Here they go again. Last year, the Administration proposed a budget that would have cut federal Medicaid spending by $1.4 trillion over ten years. In the budget released this morning, the Administration proposes to cut federal Medicaid spending by $1.5 trillion over the next ten years. In both cases, most of the cuts would come from the enactment of a cap on federal Medicaid spending “modeled closely after” the Graham-Cassidy-Heller-Johnson bill that went nowhere in the Senate in September 2017.
Only the framing has changed.

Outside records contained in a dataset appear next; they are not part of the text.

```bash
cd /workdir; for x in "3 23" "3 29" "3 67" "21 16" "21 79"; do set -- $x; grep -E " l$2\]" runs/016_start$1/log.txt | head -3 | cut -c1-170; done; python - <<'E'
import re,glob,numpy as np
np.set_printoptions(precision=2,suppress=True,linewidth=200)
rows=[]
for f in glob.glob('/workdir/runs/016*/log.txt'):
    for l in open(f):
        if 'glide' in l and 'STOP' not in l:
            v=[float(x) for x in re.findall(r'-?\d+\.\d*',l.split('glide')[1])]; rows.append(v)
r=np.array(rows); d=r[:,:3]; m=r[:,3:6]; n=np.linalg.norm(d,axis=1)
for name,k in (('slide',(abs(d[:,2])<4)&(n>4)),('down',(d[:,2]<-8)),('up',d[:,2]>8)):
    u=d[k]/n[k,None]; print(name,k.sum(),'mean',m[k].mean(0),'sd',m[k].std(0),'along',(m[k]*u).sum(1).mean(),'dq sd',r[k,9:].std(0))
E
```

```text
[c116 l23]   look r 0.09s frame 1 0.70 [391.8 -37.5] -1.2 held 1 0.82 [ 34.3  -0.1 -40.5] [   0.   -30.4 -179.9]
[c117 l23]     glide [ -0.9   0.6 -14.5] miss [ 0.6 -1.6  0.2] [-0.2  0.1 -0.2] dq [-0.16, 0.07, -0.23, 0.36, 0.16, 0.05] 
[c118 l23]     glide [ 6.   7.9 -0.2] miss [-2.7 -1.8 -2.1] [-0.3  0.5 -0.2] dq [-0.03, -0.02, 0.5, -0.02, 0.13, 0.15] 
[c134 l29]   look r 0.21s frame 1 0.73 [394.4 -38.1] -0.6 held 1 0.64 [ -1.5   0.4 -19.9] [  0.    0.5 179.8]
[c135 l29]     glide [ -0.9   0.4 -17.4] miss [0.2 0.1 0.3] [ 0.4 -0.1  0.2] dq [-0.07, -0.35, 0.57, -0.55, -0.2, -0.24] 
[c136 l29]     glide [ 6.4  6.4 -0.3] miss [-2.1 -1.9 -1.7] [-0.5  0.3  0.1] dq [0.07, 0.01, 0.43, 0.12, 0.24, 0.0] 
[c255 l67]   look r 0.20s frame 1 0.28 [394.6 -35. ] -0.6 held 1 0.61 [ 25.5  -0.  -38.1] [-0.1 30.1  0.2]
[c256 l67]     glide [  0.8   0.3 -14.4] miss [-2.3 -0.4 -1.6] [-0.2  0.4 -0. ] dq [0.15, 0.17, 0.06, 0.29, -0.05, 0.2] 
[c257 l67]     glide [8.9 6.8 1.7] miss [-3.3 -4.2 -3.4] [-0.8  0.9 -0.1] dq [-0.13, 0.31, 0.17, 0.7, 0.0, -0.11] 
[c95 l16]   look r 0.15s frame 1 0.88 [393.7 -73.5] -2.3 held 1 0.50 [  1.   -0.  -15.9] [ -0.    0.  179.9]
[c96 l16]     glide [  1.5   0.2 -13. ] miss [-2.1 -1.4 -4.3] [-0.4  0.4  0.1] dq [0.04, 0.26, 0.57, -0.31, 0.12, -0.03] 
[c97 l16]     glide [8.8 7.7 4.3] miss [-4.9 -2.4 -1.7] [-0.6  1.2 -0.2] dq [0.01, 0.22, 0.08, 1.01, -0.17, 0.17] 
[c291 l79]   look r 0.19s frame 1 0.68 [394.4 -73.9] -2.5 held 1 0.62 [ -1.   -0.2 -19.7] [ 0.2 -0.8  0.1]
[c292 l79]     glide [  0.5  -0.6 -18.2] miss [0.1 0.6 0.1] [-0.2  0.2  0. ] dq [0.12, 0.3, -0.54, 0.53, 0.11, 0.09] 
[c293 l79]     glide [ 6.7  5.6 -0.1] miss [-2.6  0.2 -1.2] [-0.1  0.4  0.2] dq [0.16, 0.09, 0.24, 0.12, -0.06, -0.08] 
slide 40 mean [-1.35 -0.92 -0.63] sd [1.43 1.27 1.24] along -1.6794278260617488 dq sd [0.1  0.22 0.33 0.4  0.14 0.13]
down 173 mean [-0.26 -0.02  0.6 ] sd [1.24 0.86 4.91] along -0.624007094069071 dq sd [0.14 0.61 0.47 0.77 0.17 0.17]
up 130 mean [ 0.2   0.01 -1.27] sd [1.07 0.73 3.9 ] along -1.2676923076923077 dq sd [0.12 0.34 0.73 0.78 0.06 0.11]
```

In last year’s budget, capping and cutting federal Medicaid spending was described as “Repeals & Replaces Obamacare and Reforms Medicaid Financing.” This year, the proposal is under the heading “Empowers States and Consumers to Reform Healthcare.” I’m not making this up.
By cutting federal Medicaid payments to states by 27 percent over the next ten years—from the current baseline of $5.508 trillion (Table S-3) to $4.025 trillion (Table S-4)—the Administration will be “empowering” states to reform healthcare. As Professor Donald Moynihan, the inaugural McCourt Chair of the McCourt School of Public Policy at Georgetown University, put it: “The abuse of language and logic here is Orwellian.”
There is one major new Medicaid proposal in this year’s budget: to require all states, beginning in 2020, to require that “able-bodied, working-age individuals find employment, train for work, or volunteer (community service)” in order to qualify for Medicaid. You’re probably thinking to yourself: Wait! Doesn’t the Administration strongly support state flexibility? That’s certainly what CMS Administrator Seema Verma has been telling us. What if a state doesn’t want to impose burdensome work reporting requirements on beneficiaries that will result coverage losses?
The answer to this puzzlement is a combination of desperate fiscal policy and Elizabethan Poor Law ideology. As the Arkansas experience makes clear, work reporting requirements are a highly effective tool for disenrolling eligible Americans from Medicaid.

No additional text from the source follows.